We might conclude from what precedes that the church was a sinless community at this time. Unfortunately this was not the case. There were sinning saints in it. This episode reveals that God was working dramatically in the church's early days in judgment as well as in blessing. Luke did not idealize his portrait of the early church but painted an accurate picture, warts and all.
5:1-2 "But"introduces another sacrificial act that looked just as generous as Barnabas' (4:37). However in this case the motive was quite different. Ananias' Jewish name means "Yahweh is gracious,"and Sapphira's Aramaic name means "beautiful."Their names proved as ironic as their behavior was hypocritical.
The Greek word nosphizo, ("kept back") also appears at the beginning of the record of Achan's sin in the Septuagint (Josh. 7:1, translated "took"). Ananias presented their gift to the apostles exactly as Barnabas had done (4:37).
5:3-4 Rather than allowing the Holy Spirit to fill him (cf. 2:4; 4:8, 31), Ananias had allowed Satan to control his heart. Ananias' sin was lying. He sought to deceive the Christians by trying to gain a reputation for greater generosity than he deserved. By deceiving the church, Ananias was also trying to deceive the Holy Spirit who indwelt the church.

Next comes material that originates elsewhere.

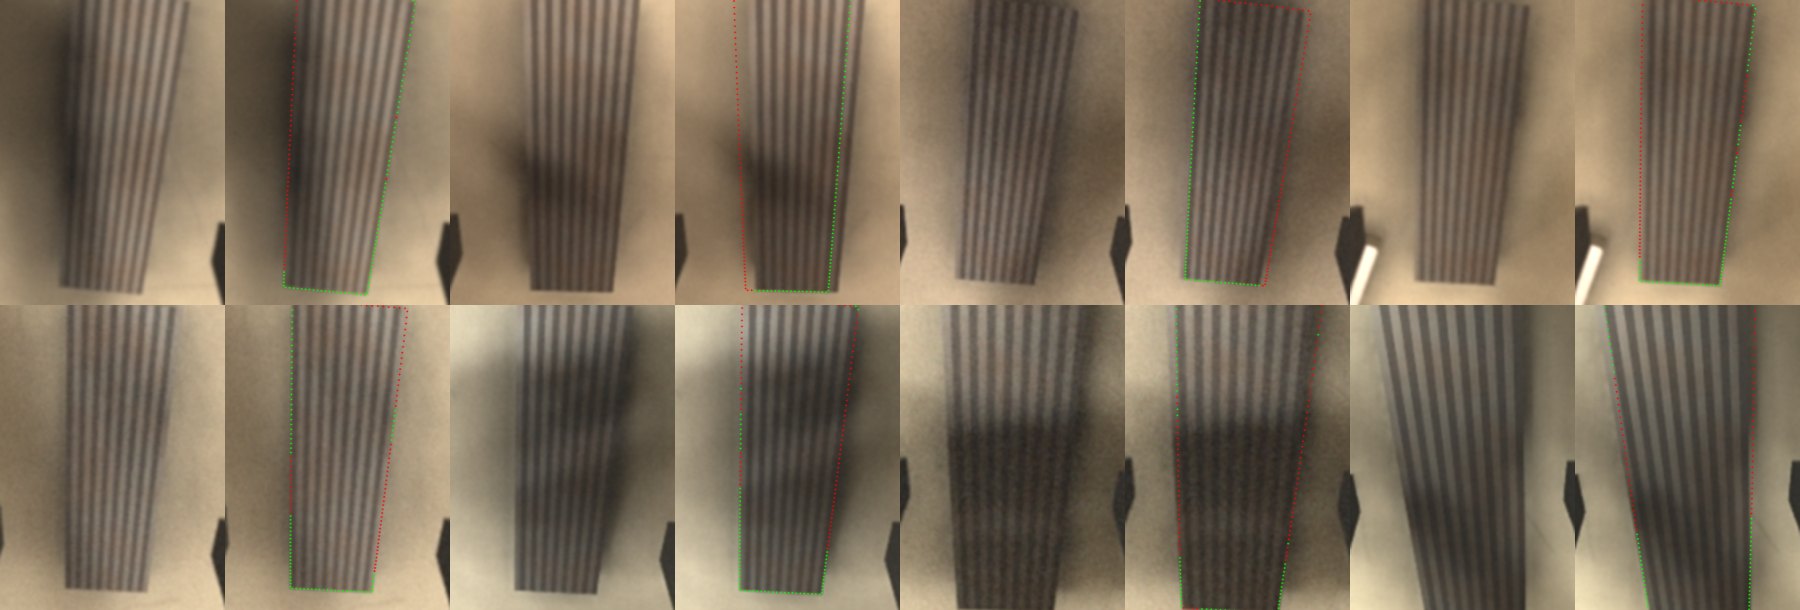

In attempting to deceive the Holy Spirit, he was trying to deceive God. Note the important identification of the Holy Spirit as God in these verses.
His sin was misrepresenting his gift by claiming that it was the total payment that he had received when it was really only part of that.255This is the sin of hypocrisy, a particular form of lying.
"I am a preacher of the Word--a glorious privilege--and if I have prayed once I have prayed a thousand times and said, Don't let me be able to preach unless in the power of the Holy Ghost.' I would rather be struck dumb than pretend it is in the power of the Spirit if it isn't; and yet it is so easy to pretend. It is so easy to come before men and take the place of an ambassador for God, and still want people to praise the preacher instead of giving the message only for the Lord Jesus."256
Achan, as well as Ananias and Sapphira, fell because of the love of material possessions (cf. 1 Tim. 6:10; 2 Tim. 4:10).
"Like Judas, Ananias was covetous; and just as greed of gain lay at the bottom of most of the sins and failures in the Acts--the sin of Simon Magus, the opposition of Elymas, of the Philippian masters' and the Ephesian silversmiths, the shortcomings of the Ephesian converts and the injustice of Felix--so Ananias kept back part of the price."257
Lying to the Holy Spirit is a sin that Christians commit frequently today. When Christians act hypocritically by pretending a devotion that is not theirs, or a surrender of life they have not really made, they lie to the Holy Spirit. If God acted today as He did in the early Jerusalem church, undertakers would have much more work than they do.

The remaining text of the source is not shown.